King of Si Satchanalai
- Reign: 950s–1052
- Predecessor: Ruled from Phitsanulok by Sudhammaraja
- Successor: Suvacanaraja

King of Sukhothai
- Reign: Early 11th-c.–1052
- Predecessor: Sricandradhipati
- Successor: Merged into Si Satchanalai
- Born: Lamphun
- Died: 1052 Si Satchanalai
- Consort: Rājakalyāṇī
- Father: Abhayakamini of Sukhothai
- Mother: Nang Nak of Nan

= Arunaraja =

King of Sukhothai–Si Satchanalai

Aruṇarāja (อรุณราช, ), also rendered as Aruṇa Kumāra (อรุณกุมาร, ) and traditionally identified as Phra Ruang I (พระร่วงที่ 1),  was a mixed Mon–Tai monarch recorded in the Northern Chronicle as a ruler of both Mueang Chaliang (Si Satchanalai) and Sukhothai. He was born to King Abhayakāminī of Sukhothai—who was of Mon descent from Haripuñjaya—and Nang Nak, a Tai consort from Nan of Ngoenyang. Around the mid-950s CE, Aruṇarāja, at the age of 40, was appointed by his father to govern Mueang Chaliang through marriage to the princess of the preceding ruler, Sudhammaraja, who had no male heir. Following the death of his father’s successor, Sricandradhipati, who likewise left no heir, Aruṇarāja assumed the throne of Sukhothai, thereby consolidating the two polities under his authority.

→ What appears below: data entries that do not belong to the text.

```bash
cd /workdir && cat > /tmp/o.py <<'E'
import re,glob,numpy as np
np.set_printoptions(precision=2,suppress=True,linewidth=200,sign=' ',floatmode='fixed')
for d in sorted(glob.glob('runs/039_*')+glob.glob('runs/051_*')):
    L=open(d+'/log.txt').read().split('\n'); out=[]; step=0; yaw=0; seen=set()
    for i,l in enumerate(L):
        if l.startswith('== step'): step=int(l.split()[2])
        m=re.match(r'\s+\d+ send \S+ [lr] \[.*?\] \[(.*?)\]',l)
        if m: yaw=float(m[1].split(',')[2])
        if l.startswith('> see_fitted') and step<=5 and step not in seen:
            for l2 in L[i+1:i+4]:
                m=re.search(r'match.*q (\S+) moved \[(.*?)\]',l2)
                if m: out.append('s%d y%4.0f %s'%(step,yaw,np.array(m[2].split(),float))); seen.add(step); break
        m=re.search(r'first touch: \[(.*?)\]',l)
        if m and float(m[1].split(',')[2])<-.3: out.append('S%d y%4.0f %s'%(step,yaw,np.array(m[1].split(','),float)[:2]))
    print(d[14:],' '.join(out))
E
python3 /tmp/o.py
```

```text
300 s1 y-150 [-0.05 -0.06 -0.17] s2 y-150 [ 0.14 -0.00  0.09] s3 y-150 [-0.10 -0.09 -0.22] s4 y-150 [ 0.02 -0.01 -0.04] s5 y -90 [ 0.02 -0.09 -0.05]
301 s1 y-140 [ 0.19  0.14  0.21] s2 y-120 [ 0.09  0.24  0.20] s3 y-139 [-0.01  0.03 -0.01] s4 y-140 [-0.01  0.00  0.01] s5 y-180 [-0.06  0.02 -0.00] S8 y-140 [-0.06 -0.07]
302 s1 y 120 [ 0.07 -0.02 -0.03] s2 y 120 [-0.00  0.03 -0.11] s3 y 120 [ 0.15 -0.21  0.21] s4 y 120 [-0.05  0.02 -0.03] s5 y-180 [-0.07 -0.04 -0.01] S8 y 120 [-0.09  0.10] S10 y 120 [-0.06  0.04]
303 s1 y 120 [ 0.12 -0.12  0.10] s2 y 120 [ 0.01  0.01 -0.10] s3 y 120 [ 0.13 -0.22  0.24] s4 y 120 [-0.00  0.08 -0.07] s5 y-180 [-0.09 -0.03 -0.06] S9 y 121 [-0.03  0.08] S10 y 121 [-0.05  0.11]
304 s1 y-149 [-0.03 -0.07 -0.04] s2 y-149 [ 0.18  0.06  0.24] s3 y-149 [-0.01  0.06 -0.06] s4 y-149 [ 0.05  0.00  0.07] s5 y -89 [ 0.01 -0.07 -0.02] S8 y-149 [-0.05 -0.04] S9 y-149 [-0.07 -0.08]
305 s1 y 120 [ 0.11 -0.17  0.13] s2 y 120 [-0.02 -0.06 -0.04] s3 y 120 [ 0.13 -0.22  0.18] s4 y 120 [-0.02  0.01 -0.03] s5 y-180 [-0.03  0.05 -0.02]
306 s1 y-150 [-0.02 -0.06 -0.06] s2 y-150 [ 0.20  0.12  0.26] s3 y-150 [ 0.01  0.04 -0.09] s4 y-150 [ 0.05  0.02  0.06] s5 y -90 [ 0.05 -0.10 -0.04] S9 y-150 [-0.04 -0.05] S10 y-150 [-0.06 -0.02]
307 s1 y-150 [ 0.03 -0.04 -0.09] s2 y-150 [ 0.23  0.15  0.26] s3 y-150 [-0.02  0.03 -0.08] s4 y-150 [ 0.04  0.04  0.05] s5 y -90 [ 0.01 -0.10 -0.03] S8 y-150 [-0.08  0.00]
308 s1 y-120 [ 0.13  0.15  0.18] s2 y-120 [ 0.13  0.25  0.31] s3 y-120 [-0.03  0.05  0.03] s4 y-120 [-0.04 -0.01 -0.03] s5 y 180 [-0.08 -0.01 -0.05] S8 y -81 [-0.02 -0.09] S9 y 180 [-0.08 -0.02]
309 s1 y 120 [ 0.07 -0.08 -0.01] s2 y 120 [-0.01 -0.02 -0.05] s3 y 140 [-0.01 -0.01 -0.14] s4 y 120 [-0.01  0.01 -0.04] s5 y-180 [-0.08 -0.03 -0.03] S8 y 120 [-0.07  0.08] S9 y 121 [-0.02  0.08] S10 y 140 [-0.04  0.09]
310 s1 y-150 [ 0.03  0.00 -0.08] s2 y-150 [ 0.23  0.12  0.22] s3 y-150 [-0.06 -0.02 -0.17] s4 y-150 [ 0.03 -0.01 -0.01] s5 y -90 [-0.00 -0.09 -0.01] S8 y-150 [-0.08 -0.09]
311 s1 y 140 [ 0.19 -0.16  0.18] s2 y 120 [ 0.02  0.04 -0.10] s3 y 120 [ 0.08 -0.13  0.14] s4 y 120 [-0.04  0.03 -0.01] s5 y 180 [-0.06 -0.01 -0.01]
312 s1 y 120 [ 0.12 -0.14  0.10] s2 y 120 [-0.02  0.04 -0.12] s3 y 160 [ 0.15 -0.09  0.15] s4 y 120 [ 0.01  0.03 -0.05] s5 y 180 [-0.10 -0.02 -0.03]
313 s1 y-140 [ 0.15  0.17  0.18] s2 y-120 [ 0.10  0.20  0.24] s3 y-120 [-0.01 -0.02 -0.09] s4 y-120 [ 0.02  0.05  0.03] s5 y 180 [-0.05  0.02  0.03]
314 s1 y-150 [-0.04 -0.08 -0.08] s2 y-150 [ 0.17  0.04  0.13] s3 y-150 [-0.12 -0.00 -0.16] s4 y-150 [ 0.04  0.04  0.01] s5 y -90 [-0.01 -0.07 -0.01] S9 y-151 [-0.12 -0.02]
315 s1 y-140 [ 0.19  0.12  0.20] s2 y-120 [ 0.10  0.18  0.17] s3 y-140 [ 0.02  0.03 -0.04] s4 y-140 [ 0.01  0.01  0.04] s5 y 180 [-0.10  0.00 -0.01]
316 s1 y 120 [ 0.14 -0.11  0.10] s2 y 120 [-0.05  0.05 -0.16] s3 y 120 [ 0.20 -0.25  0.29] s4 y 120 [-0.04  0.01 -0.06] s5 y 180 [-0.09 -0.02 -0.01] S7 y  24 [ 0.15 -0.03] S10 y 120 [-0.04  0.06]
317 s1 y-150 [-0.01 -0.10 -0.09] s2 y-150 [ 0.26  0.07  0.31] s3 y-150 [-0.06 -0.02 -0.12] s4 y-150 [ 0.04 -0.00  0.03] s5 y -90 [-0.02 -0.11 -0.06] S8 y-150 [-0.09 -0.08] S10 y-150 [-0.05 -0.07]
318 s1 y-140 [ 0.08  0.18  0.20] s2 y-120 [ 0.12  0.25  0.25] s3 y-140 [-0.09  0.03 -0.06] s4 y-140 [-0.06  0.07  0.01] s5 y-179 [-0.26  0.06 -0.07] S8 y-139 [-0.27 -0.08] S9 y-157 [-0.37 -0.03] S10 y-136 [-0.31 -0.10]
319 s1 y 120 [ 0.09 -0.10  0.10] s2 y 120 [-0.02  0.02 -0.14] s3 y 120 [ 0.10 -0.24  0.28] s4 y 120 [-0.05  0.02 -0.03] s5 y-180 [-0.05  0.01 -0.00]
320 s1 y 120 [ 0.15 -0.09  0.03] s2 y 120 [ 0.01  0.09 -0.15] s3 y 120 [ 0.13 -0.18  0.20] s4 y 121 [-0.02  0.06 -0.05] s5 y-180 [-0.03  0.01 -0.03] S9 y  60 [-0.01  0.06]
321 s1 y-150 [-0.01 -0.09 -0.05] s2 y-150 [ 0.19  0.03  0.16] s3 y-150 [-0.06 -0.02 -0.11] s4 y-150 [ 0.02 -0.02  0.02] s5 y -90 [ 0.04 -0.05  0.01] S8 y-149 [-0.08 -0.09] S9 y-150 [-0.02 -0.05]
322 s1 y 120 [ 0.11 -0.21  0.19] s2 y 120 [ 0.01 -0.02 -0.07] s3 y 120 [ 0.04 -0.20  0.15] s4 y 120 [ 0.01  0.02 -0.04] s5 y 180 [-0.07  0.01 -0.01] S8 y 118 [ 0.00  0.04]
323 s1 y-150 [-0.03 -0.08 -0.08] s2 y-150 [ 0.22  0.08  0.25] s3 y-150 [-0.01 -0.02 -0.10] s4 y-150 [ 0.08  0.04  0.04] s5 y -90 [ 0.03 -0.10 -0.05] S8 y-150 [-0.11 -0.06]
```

According to later records, Aruṇarāja took as his queen consort a princess Rājakalyāṇī (ราชกัลยาณี) of the Chinese Emperor, although there exists no surviving documentation concerning their offspring. It is further recorded that five hundred Chinese attendants who accompanied the princess settled permanently in Mueang Chaliang, leading to the establishment of enduring trade relations between Chaliang and China. Aruṇarāja had two younger half-brothers: Ṛddhikumāra (ฤทธิกุมาร), the ruler of Mueang Pichai Chiang Mai (เมืองพิชัยเชียงใหม่)—identified in some accounts with Thung Yung or Kampoṭanagara (กัมโพชนคร)—and the youngest, Suvacanaraja, who succeeded Aruṇarāja upon his death in 1052 CE. The succession, however, may have taken place earlier than the extant narrative asserts, as the reign length attributed to Arunaraja appears implausibly protracted. According to the account, his rule commenced in the 950s, when he was approximately 40 years old, and concluded in 1052. This would imply a lifespan approaching 140 years at the time of his death—an evident chronological impossibility.

The reign of Aruṇarāja was notably characterized by his patronage of Buddhism, as reflected in the chronicle, wherein his principal duties are described as being largely connected to religious and monastic affairs. His political acumen is further evidenced by his strategic decision to arrange the marriage of his brother to the princess of Kampoṭanagara, thereby extending the political influence and territorial authority of Mueang Chaliang.